東芝は15日、英国の原子力発電事業会社「ニュージェン」株式の60%を取得することで合意したと正式発表した。株主のスペイン電力大手イベルドローラと仏電力大手GDFスエズから、1億200万ポンド(約170億円)で取得する。東芝子会社の米ウェスチングハウス(WH)の原子炉3基を建設し、2024年の稼働開始を目指す。
東芝は昨年末にイベルドローラの保有するニュージェン株の50%すべてを取得することで合意。今回、さらに10%をGDFスエズから取得することで合意した。スエズは引き続き40%の出資を維持する。
ニュージェンは英北西部のカンブリア州で原発の建設を計画している。東芝は買収により、WHの最新型原子炉「AP1000」3基(合計出力340万キロワット)の納入につなげる狙い。総事業費は1兆5000億円程度になる見込みだ。
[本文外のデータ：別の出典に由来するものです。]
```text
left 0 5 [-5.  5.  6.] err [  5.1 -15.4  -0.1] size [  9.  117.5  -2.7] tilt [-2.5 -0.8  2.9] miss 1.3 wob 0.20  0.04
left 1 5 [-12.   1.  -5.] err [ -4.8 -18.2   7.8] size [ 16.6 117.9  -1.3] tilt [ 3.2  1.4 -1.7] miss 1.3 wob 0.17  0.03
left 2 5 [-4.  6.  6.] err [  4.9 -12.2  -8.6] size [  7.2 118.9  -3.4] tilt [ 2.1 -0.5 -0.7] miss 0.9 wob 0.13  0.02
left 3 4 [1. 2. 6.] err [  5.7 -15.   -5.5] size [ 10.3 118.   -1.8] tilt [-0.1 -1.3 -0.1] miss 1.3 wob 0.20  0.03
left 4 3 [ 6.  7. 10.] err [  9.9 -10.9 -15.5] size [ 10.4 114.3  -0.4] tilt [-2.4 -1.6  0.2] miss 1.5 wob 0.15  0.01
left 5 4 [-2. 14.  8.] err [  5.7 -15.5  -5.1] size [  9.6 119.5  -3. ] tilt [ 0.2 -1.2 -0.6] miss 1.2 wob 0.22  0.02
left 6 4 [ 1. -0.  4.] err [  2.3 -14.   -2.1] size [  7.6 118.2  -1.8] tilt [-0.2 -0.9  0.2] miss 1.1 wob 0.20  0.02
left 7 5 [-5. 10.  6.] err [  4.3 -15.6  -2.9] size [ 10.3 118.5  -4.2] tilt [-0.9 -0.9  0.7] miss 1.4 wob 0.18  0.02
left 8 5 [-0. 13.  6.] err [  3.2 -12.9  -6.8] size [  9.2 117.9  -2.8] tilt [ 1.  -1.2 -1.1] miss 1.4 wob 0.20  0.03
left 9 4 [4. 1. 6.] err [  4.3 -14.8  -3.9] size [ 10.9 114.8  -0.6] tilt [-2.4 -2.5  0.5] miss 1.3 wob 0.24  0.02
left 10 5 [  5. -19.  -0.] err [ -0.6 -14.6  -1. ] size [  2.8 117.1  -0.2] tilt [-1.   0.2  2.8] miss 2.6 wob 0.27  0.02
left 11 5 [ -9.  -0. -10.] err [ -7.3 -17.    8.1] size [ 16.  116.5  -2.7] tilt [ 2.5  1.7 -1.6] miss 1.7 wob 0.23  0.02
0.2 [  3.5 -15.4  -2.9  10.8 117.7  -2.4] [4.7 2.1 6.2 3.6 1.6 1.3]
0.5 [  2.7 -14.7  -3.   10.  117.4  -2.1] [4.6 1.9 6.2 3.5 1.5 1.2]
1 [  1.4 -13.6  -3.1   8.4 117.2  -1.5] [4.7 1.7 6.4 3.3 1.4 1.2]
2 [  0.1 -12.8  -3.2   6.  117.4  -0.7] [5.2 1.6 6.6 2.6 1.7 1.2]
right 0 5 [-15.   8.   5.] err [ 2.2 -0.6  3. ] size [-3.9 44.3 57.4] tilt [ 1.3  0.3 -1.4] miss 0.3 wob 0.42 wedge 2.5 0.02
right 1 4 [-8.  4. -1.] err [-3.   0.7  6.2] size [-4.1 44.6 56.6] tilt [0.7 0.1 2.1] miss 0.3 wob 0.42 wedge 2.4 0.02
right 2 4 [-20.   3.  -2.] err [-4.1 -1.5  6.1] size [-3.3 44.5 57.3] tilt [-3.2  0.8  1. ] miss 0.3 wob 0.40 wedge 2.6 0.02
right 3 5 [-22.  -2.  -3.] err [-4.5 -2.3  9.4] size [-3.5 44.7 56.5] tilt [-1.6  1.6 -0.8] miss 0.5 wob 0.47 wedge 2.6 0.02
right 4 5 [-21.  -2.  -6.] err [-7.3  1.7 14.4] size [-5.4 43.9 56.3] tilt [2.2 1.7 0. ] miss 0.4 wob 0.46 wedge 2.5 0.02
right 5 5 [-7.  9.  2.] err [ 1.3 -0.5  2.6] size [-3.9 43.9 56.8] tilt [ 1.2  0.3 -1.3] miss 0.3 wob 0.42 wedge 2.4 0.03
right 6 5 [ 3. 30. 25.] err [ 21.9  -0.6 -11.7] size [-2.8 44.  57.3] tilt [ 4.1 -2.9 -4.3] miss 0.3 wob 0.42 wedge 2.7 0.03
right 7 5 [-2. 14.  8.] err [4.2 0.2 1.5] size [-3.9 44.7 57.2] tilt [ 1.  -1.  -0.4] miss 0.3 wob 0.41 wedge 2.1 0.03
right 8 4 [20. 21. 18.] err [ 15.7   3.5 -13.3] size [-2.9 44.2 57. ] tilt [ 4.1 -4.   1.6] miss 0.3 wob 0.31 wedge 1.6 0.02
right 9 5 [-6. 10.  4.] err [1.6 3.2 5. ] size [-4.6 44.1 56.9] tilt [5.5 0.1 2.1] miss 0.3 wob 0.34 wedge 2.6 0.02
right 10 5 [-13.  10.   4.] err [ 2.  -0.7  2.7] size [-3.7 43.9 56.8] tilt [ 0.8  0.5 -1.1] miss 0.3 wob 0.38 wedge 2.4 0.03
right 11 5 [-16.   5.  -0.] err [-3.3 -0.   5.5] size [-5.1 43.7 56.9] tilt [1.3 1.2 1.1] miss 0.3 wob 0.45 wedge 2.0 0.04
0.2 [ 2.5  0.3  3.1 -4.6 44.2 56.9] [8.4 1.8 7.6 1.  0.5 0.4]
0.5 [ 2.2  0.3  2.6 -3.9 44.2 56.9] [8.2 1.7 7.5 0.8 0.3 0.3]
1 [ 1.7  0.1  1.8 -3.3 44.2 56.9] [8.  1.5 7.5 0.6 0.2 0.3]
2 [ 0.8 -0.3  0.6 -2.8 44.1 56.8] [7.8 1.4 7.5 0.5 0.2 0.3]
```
許認可などの手続きを経て、2018年ごろの建設開始を予定している。
ドイツなどで「脱原発」の動きが広がる一方、英国政府は原発建設を推進。一昨年には日立製作所も英国の原発事業会社「ホライズン・ニュークリア・パワー」をドイツの電力大手から買収した。日本国内で原発の新設が見込めない中、国内メーカーは海外展開に生き残りをかけている。